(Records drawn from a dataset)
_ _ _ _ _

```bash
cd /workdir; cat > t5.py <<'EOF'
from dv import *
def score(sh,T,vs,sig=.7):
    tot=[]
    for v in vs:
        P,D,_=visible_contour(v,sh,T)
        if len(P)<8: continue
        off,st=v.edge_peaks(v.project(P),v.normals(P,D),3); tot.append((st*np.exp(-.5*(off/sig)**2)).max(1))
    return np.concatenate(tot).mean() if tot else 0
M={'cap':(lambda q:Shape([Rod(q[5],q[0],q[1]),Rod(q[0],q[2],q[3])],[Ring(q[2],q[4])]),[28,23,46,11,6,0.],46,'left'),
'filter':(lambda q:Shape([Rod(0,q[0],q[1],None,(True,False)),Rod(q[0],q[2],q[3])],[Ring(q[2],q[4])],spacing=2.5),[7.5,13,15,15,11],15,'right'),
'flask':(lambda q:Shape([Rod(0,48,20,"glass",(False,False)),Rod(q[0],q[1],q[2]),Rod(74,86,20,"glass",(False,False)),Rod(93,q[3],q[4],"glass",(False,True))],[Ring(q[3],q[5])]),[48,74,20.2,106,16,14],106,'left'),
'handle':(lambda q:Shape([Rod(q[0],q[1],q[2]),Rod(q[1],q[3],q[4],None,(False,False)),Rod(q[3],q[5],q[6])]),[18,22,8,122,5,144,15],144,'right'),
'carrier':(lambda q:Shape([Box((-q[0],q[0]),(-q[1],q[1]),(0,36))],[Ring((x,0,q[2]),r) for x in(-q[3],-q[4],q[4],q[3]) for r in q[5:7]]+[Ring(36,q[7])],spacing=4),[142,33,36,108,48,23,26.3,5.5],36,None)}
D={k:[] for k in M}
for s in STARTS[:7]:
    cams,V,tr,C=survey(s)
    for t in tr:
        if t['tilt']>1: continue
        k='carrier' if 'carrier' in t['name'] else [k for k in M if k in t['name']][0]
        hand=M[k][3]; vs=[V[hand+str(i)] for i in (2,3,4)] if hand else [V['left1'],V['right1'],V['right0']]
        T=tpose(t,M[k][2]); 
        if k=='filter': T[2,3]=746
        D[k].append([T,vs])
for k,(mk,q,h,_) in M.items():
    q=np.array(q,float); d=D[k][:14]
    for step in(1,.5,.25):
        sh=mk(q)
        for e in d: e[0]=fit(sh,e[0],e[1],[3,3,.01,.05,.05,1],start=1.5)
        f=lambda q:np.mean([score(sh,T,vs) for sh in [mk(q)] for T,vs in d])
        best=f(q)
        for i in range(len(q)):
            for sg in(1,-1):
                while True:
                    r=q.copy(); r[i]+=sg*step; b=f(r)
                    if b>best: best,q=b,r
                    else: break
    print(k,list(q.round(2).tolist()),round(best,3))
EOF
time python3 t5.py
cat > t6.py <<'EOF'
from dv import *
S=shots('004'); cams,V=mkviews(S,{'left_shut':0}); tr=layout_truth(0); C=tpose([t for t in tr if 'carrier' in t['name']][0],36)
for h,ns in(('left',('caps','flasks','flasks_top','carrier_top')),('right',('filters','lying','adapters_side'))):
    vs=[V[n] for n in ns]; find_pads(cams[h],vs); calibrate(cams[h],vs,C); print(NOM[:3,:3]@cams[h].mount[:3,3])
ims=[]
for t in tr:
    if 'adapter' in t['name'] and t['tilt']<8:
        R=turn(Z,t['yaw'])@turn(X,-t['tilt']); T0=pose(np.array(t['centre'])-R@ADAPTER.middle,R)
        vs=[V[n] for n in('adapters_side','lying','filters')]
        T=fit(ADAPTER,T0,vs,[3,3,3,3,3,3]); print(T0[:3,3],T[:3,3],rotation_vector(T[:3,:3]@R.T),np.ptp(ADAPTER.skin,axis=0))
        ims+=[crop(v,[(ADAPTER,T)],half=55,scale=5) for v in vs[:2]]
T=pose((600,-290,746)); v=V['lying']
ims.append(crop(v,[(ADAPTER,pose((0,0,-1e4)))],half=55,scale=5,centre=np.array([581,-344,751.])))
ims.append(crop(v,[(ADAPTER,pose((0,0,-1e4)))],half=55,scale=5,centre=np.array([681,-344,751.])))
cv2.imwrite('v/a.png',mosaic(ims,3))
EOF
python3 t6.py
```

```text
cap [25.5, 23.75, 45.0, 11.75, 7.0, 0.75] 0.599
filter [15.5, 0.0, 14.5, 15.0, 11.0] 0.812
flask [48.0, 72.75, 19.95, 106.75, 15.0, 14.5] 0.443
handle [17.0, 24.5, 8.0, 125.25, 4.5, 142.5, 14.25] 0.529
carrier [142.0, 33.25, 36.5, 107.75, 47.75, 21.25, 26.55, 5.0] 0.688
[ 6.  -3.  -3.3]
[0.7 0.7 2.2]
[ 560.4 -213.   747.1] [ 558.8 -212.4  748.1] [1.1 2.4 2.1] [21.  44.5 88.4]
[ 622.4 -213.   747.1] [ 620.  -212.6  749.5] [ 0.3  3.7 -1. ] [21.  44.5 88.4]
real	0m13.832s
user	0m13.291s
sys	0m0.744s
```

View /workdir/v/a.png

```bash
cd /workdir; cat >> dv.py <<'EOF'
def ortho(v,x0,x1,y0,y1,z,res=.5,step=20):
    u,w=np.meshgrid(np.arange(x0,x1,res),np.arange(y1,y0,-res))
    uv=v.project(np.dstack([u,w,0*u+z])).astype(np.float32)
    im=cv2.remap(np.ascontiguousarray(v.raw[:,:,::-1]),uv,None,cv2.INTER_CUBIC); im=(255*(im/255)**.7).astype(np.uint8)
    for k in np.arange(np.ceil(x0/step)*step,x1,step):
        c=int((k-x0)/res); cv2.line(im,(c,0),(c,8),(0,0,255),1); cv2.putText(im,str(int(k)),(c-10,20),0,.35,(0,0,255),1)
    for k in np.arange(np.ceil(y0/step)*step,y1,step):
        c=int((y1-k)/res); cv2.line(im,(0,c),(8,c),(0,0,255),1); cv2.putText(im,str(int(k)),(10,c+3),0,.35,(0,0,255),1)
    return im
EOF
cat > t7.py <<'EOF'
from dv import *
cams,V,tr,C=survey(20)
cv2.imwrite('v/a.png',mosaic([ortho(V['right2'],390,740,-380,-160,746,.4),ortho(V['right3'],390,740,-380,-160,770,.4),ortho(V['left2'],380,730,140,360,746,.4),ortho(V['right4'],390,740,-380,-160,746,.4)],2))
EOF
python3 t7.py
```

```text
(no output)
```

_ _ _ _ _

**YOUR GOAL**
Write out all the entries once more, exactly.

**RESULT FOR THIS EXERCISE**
```bash
cd /workdir; cat > t5.py <<'EOF'
from dv import *
def score(sh,T,vs,sig=.7):
    tot=[]
    for v in vs:
        P,D,_=visible_contour(v,sh,T)
        if len(P)<8: continue
        off,st=v.edge_peaks(v.project(P),v.normals(P,D),3); tot.append((st*np.exp(-.5*(off/sig)**2)).max(1))
    return np.concatenate(tot).mean() if tot else 0
M={'cap':(lambda q:Shape([Rod(q[5],q[0],q[1]),Rod(q[0],q[2],q[3])],[Ring(q[2],q[4])]),[28,23,46,11,6,0.],46,'left'),
'filter':(lambda q:Shape([Rod(0,q[0],q[1],None,(True,False)),Rod(q[0],q[2],q[3])],[Ring(q[2],q[4])],spacing=2.5),[7.5,13,15,15,11],15,'right'),
'flask':(lambda q:Shape([Rod(0,48,20,"glass",(False,False)),Rod(q[0],q[1],q[2]),Rod(74,86,20,"glass",(False,False)),Rod(93,q[3],q[4],"glass",(False,True))],[Ring(q[3],q[5])]),[48,74,20.2,106,16,14],106,'left'),
'handle':(lambda q:Shape([Rod(q[0],q[1],q[2]),Rod(q[1],q[3],q[4],None,(False,False)),Rod(q[3],q[5],q[6])]),[18,22,8,122,5,144,15],144,'right'),
'carrier':(lambda q:Shape([Box((-q[0],q[0]),(-q[1],q[1]),(0,36))],[Ring((x,0,q[2]),r) for x in(-q[3],-q[4],q[4],q[3]) for r in q[5:7]]+[Ring(36,q[7])],spacing=4),[142,33,36,108,48,23,26.3,5.5],36,None)}
D={k:[] for k in M}
for s in STARTS[:7]:
    cams,V,tr,C=survey(s)
    for t in tr:
        if t['tilt']>1: continue
        k='carrier' if 'carrier' in t['name'] else [k for k in M if k in t['name']][0]
        hand=M[k][3]; vs=[V[hand+str(i)] for i in (2,3,4)] if hand else [V['left1'],V['right1'],V['right0']]
        T=tpose(t,M[k][2]); 
        if k=='filter': T[2,3]=746
        D[k].append([T,vs])
for k,(mk,q,h,_) in M.items():
    q=np.array(q,float); d=D[k][:14]
    for step in(1,.5,.25):
        sh=mk(q)
        for e in d: e[0]=fit(sh,e[0],e[1],[3,3,.01,.05,.05,1],start=1.5)
        f=lambda q:np.mean([score(sh,T,vs) for sh in [mk(q)] for T,vs in d])
        best=f(q)
        for i in range(len(q)):
            for sg in(1,-1):
                while True:
                    r=q.copy(); r[i]+=sg*step; b=f(r)
                    if b>best: best,q=b,r
                    else: break
    print(k,list(q.round(2).tolist()),round(best,3))
EOF
time python3 t5.py
cat > t6.py <<'EOF'
from dv import *
S=shots('004'); cams,V=mkviews(S,{'left_shut':0}); tr=layout_truth(0); C=tpose([t for t in tr if 'carrier' in t['name']][0],36)
for h,ns in(('left',('caps','flasks','flasks_top','carrier_top')),('right',('filters','lying','adapters_side'))):
    vs=[V[n] for n in ns]; find_pads(cams[h],vs); calibrate(cams[h],vs,C); print(NOM[:3,:3]@cams[h].mount[:3,3])
ims=[]
for t in tr:
    if 'adapter' in t['name'] and t['tilt']<8:
        R=turn(Z,t['yaw'])@turn(X,-t['tilt']); T0=pose(np.array(t['centre'])-R@ADAPTER.middle,R)
        vs=[V[n] for n in('adapters_side','lying','filters')]
        T=fit(ADAPTER,T0,vs,[3,3,3,3,3,3]); print(T0[:3,3],T[:3,3],rotation_vector(T[:3,:3]@R.T),np.ptp(ADAPTER.skin,axis=0))
        ims+=[crop(v,[(ADAPTER,T)],half=55,scale=5) for v in vs[:2]]
T=pose((600,-290,746)); v=V['lying']
ims.append(crop(v,[(ADAPTER,pose((0,0,-1e4)))],half=55,scale=5,centre=np.array([581,-344,751.])))
ims.append(crop(v,[(ADAPTER,pose((0,0,-1e4)))],half=55,scale=5,centre=np.array([681,-344,751.])))
cv2.imwrite('v/a.png',mosaic(ims,3))
EOF
python3 t6.py
```

```text
cap [25.5, 23.75, 45.0, 11.75, 7.0, 0.75] 0.599
filter [15.5, 0.0, 14.5, 15.0, 11.0] 0.812
flask [48.0, 72.75, 19.95, 106.75, 15.0, 14.5] 0.443
handle [17.0, 24.5, 8.0, 125.25, 4.5, 142.5, 14.25] 0.529
carrier [142.0, 33.25, 36.5, 107.75, 47.75, 21.25, 26.55, 5.0] 0.688
[ 6.  -3.  -3.3]
[0.7 0.7 2.2]
[ 560.4 -213.   747.1] [ 558.8 -212.4  748.1] [1.1 2.4 2.1] [21.  44.5 88.4]
[ 622.4 -213.   747.1] [ 620.  -212.6  749.5] [ 0.3  3.7 -1. ] [21.  44.5 88.4]
real	0m13.832s
user	0m13.291s
sys	0m0.744s
```

View /workdir/v/a.png

```bash
cd /workdir; cat >> dv.py <<'EOF'
def ortho(v,x0,x1,y0,y1,z,res=.5,step=20):
    u,w=np.meshgrid(np.arange(x0,x1,res),np.arange(y1,y0,-res))
    uv=v.project(np.dstack([u,w,0*u+z])).astype(np.float32)
    im=cv2.remap(np.ascontiguousarray(v.raw[:,:,::-1]),uv,None,cv2.INTER_CUBIC); im=(255*(im/255)**.7).astype(np.uint8)
    for k in np.arange(np.ceil(x0/step)*step,x1,step):
        c=int((k-x0)/res); cv2.line(im,(c,0),(c,8),(0,0,255),1); cv2.putText(im,str(int(k)),(c-10,20),0,.35,(0,0,255),1)
    for k in np.arange(np.ceil(y0/step)*step,y1,step):
        c=int((y1-k)/res); cv2.line(im,(0,c),(8,c),(0,0,255),1); cv2.putText(im,str(int(k)),(10,c+3),0,.35,(0,0,255),1)
    return im
EOF
cat > t7.py <<'EOF'
from dv import *
cams,V,tr,C=survey(20)
cv2.imwrite('v/a.png',mosaic([ortho(V['right2'],390,740,-380,-160,746,.4),ortho(V['right3'],390,740,-380,-160,770,.4),ortho(V['left2'],380,730,140,360,746,.4),ortho(V['right4'],390,740,-380,-160,746,.4)],2))
EOF
python3 t7.py
```

```text
(no output)
```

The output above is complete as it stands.